Sunday, January 11, 2009

When It Comes To Water Policy - - Silence, Please

A Journal Sentinel columnist and editorial board member has had it with all those questions being raised about Waukesha's quest for Lake Michigan water.

Dang questions!

Imagine asking for scientific details and other information about piping Great Lakes water out of its basin, then returning it as wastewater to a tributary that can flood - - then into a watershed where millions and millions of dollars have been spent on water quality and other environmental improvements.

The temerity of people wanting some details - - especially since the City of Waukesha hasn't even disclosed its application yet.

Look for the City of Wauwatosa (the projected tributary dumping site), the Wisconsin Department of Natural Resources, Waukesha taxpayers, and the seven other Great Lakes states to be asking the same kinds of questions...and more...and demanding answers...to some preliminary questions that were easily dismissed by the columnist.

2 comments:

Anonymous said...

It is curious and telling to see how, when it comes to demanding Great Lakes water that the editorial insists Waukesha is Milwaukee's "fast growing part," and that the metropolitan area is the dying part.

From what I've discerned, Waukesha usually acts and insists that it is part of nothing else, completely separate, and, an entity onto itself when it comes to topics like cooperation with regional transit or something as mundane as planning for affordable housing for their own work force, that would be beneficial to all regional stakeholders.

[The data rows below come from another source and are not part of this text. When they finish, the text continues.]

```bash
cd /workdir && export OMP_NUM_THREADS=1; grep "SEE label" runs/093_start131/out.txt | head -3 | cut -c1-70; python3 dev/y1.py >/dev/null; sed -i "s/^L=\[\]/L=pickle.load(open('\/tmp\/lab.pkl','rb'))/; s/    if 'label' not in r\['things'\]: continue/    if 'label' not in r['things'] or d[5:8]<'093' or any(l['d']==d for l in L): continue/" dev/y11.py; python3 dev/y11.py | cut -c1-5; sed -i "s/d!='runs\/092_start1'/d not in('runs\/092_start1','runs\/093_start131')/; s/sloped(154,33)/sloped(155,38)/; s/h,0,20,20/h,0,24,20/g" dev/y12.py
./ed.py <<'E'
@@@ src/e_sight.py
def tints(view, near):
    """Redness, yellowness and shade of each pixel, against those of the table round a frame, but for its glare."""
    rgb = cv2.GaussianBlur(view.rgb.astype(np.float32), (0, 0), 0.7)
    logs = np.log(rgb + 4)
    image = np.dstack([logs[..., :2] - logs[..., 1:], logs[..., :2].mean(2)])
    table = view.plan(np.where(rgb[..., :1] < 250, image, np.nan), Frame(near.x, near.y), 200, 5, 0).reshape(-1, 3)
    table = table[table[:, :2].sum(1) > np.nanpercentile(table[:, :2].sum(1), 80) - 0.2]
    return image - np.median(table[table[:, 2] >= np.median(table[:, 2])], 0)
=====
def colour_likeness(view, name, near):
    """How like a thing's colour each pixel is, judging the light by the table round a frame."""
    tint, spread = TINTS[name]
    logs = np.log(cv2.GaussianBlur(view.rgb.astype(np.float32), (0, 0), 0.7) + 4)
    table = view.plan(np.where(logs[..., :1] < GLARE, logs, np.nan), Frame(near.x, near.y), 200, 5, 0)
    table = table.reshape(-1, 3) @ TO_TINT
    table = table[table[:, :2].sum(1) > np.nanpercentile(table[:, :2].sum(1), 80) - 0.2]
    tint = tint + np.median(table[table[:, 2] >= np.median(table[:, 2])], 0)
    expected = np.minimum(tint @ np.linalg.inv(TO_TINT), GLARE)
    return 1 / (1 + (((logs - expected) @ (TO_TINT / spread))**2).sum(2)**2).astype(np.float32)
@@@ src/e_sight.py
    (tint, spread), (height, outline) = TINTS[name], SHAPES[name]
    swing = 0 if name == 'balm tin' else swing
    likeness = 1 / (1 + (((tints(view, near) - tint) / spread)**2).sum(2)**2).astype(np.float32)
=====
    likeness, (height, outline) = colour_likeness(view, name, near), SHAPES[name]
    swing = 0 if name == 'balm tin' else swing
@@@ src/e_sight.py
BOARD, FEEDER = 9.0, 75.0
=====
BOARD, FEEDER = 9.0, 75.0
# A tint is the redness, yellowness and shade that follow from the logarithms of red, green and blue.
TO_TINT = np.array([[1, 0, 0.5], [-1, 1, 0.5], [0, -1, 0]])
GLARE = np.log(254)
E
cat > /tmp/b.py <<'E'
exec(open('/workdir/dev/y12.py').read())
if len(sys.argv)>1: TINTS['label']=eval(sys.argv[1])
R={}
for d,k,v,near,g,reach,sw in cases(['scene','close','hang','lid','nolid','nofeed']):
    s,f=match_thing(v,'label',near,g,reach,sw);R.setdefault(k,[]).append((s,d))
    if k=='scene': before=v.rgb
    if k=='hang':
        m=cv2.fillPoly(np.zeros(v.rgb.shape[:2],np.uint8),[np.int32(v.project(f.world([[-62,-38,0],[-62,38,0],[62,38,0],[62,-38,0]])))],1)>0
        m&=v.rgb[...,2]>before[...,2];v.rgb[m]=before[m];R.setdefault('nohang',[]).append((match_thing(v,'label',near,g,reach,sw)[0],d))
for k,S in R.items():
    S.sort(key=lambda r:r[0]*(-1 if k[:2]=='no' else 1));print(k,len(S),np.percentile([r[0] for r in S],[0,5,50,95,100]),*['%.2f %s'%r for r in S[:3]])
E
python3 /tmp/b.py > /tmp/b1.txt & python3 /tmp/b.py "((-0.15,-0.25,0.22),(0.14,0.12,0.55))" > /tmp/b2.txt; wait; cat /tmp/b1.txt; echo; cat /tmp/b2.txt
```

The fast growing part of the region here, seems to me to be the uncontrolled cancer, intent on devouring the host. A cancer has no regard for the host it depends on to survive. Lake Michigan water should not be used to feed this tumor.

"Thanks to falling water tables and changing radium rules..." one apparent argument in that editorial, that Waukesha sprawl and lack of prior long-range planning and apparent prior denial of the the natural limits of growth, i.e. the amount of available groundwater, somehow just happened, and was not anticipated or knowable or anybody's fault, is laughable.

Anonymous said...

Waukesha does not get one drop of Lake Michigan water.